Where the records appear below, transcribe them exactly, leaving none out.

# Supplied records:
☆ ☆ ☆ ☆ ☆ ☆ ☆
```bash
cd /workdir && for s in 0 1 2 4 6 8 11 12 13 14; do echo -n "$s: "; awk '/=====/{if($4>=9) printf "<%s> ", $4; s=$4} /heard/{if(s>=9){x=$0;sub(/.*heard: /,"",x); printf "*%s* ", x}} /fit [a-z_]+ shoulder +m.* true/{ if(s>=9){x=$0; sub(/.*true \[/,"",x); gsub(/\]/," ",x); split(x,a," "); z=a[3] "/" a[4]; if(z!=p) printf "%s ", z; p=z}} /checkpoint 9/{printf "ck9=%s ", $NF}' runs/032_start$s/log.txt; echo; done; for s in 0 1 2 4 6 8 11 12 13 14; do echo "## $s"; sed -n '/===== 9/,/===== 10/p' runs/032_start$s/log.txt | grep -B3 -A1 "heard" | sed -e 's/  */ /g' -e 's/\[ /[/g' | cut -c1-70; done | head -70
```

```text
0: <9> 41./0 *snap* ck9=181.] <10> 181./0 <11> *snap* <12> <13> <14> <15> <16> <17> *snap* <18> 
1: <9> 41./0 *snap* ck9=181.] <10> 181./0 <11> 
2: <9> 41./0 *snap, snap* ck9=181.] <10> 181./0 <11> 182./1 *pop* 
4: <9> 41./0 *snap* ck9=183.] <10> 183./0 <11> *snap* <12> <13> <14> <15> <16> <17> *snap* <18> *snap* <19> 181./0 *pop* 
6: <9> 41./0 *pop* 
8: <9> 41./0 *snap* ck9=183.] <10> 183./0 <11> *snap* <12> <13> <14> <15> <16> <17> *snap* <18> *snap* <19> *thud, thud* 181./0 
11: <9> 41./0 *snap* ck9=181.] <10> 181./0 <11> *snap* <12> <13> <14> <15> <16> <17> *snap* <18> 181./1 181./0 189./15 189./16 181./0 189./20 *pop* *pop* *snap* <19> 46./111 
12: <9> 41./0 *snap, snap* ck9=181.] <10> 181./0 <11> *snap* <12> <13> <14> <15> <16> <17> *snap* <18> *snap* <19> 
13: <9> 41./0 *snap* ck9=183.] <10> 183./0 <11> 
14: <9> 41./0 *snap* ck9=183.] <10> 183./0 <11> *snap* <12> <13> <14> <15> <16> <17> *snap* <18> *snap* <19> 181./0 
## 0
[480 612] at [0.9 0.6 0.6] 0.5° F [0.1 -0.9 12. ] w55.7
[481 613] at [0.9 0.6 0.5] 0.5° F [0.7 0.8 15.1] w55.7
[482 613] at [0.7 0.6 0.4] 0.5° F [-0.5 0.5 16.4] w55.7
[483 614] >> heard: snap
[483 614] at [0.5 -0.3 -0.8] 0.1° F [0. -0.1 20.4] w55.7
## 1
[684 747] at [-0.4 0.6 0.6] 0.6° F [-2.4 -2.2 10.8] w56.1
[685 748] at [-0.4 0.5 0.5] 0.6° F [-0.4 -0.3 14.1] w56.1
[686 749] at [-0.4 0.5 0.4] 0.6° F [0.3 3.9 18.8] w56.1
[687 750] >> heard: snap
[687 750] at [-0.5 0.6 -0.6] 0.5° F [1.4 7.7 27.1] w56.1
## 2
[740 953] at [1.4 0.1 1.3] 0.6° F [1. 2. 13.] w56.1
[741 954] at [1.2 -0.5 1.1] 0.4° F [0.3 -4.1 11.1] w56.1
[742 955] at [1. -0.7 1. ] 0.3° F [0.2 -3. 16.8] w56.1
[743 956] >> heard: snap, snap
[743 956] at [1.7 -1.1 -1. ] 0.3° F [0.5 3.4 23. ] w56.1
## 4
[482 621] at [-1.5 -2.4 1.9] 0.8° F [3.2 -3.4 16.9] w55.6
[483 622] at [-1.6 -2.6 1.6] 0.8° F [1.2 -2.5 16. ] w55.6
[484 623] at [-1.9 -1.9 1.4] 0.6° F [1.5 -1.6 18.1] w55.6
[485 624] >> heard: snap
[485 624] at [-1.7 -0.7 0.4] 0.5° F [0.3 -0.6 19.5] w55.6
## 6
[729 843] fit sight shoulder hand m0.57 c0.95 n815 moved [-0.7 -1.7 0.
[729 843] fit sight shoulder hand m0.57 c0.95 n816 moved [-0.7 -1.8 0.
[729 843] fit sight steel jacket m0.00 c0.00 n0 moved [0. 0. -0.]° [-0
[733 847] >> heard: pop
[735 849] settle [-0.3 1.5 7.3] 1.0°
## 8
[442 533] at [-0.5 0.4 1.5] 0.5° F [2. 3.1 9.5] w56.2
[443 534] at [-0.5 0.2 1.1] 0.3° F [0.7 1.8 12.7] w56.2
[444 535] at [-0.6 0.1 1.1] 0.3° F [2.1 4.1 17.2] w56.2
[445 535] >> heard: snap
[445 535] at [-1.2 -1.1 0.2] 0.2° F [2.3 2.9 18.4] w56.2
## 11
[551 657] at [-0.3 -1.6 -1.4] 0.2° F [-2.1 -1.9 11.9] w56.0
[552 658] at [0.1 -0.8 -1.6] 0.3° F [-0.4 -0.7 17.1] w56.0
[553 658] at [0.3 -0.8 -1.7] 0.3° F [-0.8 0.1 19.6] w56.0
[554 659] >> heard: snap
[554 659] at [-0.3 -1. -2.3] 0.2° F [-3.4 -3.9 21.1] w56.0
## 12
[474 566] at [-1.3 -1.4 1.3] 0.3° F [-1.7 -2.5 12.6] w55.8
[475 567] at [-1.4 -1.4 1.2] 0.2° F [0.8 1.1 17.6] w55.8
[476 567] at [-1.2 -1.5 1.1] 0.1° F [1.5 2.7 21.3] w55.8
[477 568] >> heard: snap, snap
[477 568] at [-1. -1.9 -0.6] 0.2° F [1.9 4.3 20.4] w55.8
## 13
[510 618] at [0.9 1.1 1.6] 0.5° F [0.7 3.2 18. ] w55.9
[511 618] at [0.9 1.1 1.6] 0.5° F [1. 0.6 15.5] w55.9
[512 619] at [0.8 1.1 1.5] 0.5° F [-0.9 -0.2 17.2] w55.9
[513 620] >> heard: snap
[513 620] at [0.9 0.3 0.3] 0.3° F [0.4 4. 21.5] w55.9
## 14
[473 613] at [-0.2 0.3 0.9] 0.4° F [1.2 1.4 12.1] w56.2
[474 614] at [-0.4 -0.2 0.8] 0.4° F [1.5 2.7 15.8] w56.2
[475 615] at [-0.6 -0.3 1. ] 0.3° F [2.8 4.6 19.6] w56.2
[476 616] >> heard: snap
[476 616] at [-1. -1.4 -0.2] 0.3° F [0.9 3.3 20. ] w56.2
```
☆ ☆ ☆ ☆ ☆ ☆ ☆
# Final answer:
```bash
cd /workdir && for s in 0 1 2 4 6 8 11 12 13 14; do echo -n "$s: "; awk '/=====/{if($4>=9) printf "<%s> ", $4; s=$4} /heard/{if(s>=9){x=$0;sub(/.*heard: /,"",x); printf "*%s* ", x}} /fit [a-z_]+ shoulder +m.* true/{ if(s>=9){x=$0; sub(/.*true \[/,"",x); gsub(/\]/," ",x); split(x,a," "); z=a[3] "/" a[4]; if(z!=p) printf "%s ", z; p=z}} /checkpoint 9/{printf "ck9=%s ", $NF}' runs/032_start$s/log.txt; echo; done; for s in 0 1 2 4 6 8 11 12 13 14; do echo "## $s"; sed -n '/===== 9/,/===== 10/p' runs/032_start$s/log.txt | grep -B3 -A1 "heard" | sed -e 's/  */ /g' -e 's/\[ /[/g' | cut -c1-70; done | head -70
```

```text
0: <9> 41./0 *snap* ck9=181.] <10> 181./0 <11> *snap* <12> <13> <14> <15> <16> <17> *snap* <18> 
1: <9> 41./0 *snap* ck9=181.] <10> 181./0 <11> 
2: <9> 41./0 *snap, snap* ck9=181.] <10> 181./0 <11> 182./1 *pop* 
4: <9> 41./0 *snap* ck9=183.] <10> 183./0 <11> *snap* <12> <13> <14> <15> <16> <17> *snap* <18> *snap* <19> 181./0 *pop* 
6: <9> 41./0 *pop* 
8: <9> 41./0 *snap* ck9=183.] <10> 183./0 <11> *snap* <12> <13> <14> <15> <16> <17> *snap* <18> *snap* <19> *thud, thud* 181./0 
11: <9> 41./0 *snap* ck9=181.] <10> 181./0 <11> *snap* <12> <13> <14> <15> <16> <17> *snap* <18> 181./1 181./0 189./15 189./16 181./0 189./20 *pop* *pop* *snap* <19> 46./111 
12: <9> 41./0 *snap, snap* ck9=181.] <10> 181./0 <11> *snap* <12> <13> <14> <15> <16> <17> *snap* <18> *snap* <19> 
13: <9> 41./0 *snap* ck9=183.] <10> 183./0 <11> 
14: <9> 41./0 *snap* ck9=183.] <10> 183./0 <11> *snap* <12> <13> <14> <15> <16> <17> *snap* <18> *snap* <19> 181./0 
## 0
[480 612] at [0.9 0.6 0.6] 0.5° F [0.1 -0.9 12. ] w55.7
[481 613] at [0.9 0.6 0.5] 0.5° F [0.7 0.8 15.1] w55.7
[482 613] at [0.7 0.6 0.4] 0.5° F [-0.5 0.5 16.4] w55.7
[483 614] >> heard: snap
[483 614] at [0.5 -0.3 -0.8] 0.1° F [0. -0.1 20.4] w55.7
## 1
[684 747] at [-0.4 0.6 0.6] 0.6° F [-2.4 -2.2 10.8] w56.1
[685 748] at [-0.4 0.5 0.5] 0.6° F [-0.4 -0.3 14.1] w56.1
[686 749] at [-0.4 0.5 0.4] 0.6° F [0.3 3.9 18.8] w56.1
[687 750] >> heard: snap
[687 750] at [-0.5 0.6 -0.6] 0.5° F [1.4 7.7 27.1] w56.1
## 2
[740 953] at [1.4 0.1 1.3] 0.6° F [1. 2. 13.] w56.1
[741 954] at [1.2 -0.5 1.1] 0.4° F [0.3 -4.1 11.1] w56.1
[742 955] at [1. -0.7 1. ] 0.3° F [0.2 -3. 16.8] w56.1
[743 956] >> heard: snap, snap
[743 956] at [1.7 -1.1 -1. ] 0.3° F [0.5 3.4 23. ] w56.1
## 4
[482 621] at [-1.5 -2.4 1.9] 0.8° F [3.2 -3.4 16.9] w55.6
[483 622] at [-1.6 -2.6 1.6] 0.8° F [1.2 -2.5 16. ] w55.6
[484 623] at [-1.9 -1.9 1.4] 0.6° F [1.5 -1.6 18.1] w55.6
[485 624] >> heard: snap
[485 624] at [-1.7 -0.7 0.4] 0.5° F [0.3 -0.6 19.5] w55.6
## 6
[729 843] fit sight shoulder hand m0.57 c0.95 n815 moved [-0.7 -1.7 0.
[729 843] fit sight shoulder hand m0.57 c0.95 n816 moved [-0.7 -1.8 0.
[729 843] fit sight steel jacket m0.00 c0.00 n0 moved [0. 0. -0.]° [-0
[733 847] >> heard: pop
[735 849] settle [-0.3 1.5 7.3] 1.0°
## 8
[442 533] at [-0.5 0.4 1.5] 0.5° F [2. 3.1 9.5] w56.2
[443 534] at [-0.5 0.2 1.1] 0.3° F [0.7 1.8 12.7] w56.2
[444 535] at [-0.6 0.1 1.1] 0.3° F [2.1 4.1 17.2] w56.2
[445 535] >> heard: snap
[445 535] at [-1.2 -1.1 0.2] 0.2° F [2.3 2.9 18.4] w56.2
## 11
[551 657] at [-0.3 -1.6 -1.4] 0.2° F [-2.1 -1.9 11.9] w56.0
[552 658] at [0.1 -0.8 -1.6] 0.3° F [-0.4 -0.7 17.1] w56.0
[553 658] at [0.3 -0.8 -1.7] 0.3° F [-0.8 0.1 19.6] w56.0
[554 659] >> heard: snap
[554 659] at [-0.3 -1. -2.3] 0.2° F [-3.4 -3.9 21.1] w56.0
## 12
[474 566] at [-1.3 -1.4 1.3] 0.3° F [-1.7 -2.5 12.6] w55.8
[475 567] at [-1.4 -1.4 1.2] 0.2° F [0.8 1.1 17.6] w55.8
[476 567] at [-1.2 -1.5 1.1] 0.1° F [1.5 2.7 21.3] w55.8
[477 568] >> heard: snap, snap
[477 568] at [-1. -1.9 -0.6] 0.2° F [1.9 4.3 20.4] w55.8
## 13
[510 618] at [0.9 1.1 1.6] 0.5° F [0.7 3.2 18. ] w55.9
[511 618] at [0.9 1.1 1.6] 0.5° F [1. 0.6 15.5] w55.9
[512 619] at [0.8 1.1 1.5] 0.5° F [-0.9 -0.2 17.2] w55.9
[513 620] >> heard: snap
[513 620] at [0.9 0.3 0.3] 0.3° F [0.4 4. 21.5] w55.9
## 14
[473 613] at [-0.2 0.3 0.9] 0.4° F [1.2 1.4 12.1] w56.2
[474 614] at [-0.4 -0.2 0.8] 0.4° F [1.5 2.7 15.8] w56.2
[475 615] at [-0.6 -0.3 1. ] 0.3° F [2.8 4.6 19.6] w56.2
[476 616] >> heard: snap
[476 616] at [-1. -1.4 -0.2] 0.3° F [0.9 3.3 20. ] w56.2
```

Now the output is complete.